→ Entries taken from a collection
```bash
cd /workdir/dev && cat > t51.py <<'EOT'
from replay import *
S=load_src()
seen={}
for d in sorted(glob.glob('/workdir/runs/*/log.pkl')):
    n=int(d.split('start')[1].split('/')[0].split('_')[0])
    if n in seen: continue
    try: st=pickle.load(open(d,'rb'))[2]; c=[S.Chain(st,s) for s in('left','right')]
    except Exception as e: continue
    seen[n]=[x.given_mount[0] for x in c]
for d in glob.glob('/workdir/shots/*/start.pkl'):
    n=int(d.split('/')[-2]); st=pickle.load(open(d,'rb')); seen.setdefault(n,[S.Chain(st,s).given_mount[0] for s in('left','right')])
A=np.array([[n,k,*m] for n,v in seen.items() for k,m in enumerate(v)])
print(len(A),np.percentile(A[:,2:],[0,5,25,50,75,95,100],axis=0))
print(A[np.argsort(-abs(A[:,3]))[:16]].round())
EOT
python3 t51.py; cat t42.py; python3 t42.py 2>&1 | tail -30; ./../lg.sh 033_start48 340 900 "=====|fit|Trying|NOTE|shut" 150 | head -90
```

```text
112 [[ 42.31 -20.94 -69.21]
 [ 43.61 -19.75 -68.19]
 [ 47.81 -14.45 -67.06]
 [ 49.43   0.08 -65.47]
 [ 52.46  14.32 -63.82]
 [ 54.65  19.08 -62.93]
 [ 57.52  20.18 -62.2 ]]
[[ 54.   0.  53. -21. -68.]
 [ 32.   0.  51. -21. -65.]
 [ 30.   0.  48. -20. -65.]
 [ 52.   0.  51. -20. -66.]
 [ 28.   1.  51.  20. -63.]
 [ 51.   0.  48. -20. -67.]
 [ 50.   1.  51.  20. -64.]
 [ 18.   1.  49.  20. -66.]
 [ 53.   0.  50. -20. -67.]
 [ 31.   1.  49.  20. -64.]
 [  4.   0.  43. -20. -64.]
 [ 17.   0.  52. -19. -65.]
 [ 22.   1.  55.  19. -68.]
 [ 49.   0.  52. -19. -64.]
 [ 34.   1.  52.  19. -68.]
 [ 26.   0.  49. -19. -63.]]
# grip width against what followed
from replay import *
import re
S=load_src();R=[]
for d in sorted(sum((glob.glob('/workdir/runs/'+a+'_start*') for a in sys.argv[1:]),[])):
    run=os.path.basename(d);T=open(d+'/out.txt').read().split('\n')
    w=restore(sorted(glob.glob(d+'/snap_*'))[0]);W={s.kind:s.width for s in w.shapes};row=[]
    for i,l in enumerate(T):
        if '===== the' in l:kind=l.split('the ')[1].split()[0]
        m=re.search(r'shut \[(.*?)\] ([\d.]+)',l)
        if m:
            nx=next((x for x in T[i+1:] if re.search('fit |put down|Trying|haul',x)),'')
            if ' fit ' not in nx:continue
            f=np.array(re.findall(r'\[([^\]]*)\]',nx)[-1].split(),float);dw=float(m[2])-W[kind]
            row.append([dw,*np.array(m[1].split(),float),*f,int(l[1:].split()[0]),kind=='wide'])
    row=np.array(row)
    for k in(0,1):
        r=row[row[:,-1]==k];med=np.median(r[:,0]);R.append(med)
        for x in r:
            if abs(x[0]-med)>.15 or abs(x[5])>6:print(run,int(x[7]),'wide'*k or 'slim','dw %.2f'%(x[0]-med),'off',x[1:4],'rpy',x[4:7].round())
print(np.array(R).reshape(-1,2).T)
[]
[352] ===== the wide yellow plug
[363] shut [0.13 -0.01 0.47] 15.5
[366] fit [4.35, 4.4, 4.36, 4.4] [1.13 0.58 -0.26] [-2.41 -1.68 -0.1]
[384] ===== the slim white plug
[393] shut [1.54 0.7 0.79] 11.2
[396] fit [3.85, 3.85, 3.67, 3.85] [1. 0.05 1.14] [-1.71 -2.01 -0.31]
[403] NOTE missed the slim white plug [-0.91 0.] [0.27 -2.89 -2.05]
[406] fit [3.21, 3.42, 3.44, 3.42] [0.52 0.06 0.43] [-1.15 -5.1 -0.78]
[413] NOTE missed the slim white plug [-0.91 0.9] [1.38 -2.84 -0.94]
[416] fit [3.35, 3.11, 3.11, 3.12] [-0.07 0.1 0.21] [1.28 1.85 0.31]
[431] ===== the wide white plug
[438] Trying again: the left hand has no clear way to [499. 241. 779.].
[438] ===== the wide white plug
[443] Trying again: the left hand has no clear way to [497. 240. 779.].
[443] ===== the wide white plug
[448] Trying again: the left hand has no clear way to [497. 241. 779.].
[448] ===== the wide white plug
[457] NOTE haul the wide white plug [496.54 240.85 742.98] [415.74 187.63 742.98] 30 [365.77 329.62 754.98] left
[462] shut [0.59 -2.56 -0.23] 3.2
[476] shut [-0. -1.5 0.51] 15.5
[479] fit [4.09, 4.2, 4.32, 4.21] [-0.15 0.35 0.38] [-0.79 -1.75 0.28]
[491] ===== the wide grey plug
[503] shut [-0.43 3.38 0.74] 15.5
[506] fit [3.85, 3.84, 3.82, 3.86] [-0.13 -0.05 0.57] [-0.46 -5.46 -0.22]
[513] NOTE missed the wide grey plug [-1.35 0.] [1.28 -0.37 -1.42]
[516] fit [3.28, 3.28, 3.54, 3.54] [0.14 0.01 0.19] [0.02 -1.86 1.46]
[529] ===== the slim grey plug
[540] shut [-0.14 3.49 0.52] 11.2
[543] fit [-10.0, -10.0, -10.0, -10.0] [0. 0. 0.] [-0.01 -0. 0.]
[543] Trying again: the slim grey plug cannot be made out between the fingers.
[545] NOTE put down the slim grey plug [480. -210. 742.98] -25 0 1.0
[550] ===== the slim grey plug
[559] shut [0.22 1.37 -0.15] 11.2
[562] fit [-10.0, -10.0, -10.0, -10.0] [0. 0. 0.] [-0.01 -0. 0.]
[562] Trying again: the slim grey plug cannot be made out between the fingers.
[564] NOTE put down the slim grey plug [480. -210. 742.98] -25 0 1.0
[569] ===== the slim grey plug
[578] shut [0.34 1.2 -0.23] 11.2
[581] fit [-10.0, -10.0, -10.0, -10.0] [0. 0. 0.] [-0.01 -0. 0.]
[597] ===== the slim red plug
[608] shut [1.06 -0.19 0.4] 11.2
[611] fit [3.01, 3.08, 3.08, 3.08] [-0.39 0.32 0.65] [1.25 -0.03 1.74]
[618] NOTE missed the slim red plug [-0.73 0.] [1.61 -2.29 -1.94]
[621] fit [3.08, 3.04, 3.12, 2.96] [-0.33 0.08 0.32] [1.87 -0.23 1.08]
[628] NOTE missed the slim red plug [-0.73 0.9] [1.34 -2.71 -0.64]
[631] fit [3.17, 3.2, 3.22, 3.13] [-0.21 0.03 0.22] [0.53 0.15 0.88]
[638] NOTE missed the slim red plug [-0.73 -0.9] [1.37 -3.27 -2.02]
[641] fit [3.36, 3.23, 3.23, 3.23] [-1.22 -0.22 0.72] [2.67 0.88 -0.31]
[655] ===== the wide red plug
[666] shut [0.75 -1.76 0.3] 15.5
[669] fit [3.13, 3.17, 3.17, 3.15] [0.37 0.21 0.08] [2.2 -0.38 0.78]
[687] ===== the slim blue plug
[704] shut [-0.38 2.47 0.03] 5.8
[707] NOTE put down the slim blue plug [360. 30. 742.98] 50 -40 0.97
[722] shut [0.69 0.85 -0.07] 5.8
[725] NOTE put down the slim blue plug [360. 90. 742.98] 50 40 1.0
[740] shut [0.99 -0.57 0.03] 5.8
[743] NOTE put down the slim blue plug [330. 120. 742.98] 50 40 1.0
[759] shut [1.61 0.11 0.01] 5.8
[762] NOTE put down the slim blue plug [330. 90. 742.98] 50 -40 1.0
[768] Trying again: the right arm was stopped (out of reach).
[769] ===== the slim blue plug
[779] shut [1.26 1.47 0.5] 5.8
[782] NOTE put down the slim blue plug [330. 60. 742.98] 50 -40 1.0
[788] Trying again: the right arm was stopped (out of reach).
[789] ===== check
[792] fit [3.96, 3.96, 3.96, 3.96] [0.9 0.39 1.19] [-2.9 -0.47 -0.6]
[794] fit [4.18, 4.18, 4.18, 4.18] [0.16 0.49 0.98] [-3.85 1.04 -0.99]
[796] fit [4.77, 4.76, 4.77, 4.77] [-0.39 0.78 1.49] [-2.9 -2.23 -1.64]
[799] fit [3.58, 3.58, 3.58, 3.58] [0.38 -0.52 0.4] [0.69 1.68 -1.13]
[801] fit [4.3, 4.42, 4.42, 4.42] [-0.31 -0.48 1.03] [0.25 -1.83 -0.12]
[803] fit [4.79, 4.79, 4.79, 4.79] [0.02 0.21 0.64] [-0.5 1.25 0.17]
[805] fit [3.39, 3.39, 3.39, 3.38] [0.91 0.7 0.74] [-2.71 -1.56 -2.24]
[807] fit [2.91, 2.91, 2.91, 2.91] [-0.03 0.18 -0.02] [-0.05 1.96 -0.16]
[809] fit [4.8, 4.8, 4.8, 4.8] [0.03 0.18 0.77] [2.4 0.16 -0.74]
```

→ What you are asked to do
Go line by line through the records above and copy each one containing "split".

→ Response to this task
    n=int(d.split('start')[1].split('/')[0].split('_')[0])
    n=int(d.split('/')[-2]); st=pickle.load(open(d,'rb')); seen.setdefault(n,[S.Chain(st,s).given_mount[0] for s in('left','right')])
    run=os.path.basename(d);T=open(d+'/out.txt').read().split('\n')
        if '===== the' in l:kind=l.split('the ')[1].split()[0]
            f=np.array(re.findall(r'\[([^\]]*)\]',nx)[-1].split(),float);dw=float(m[2])-W[kind]
            row.append([dw,*np.array(m[1].split(),float),*f,int(l[1:].split()[0]),kind=='wide'])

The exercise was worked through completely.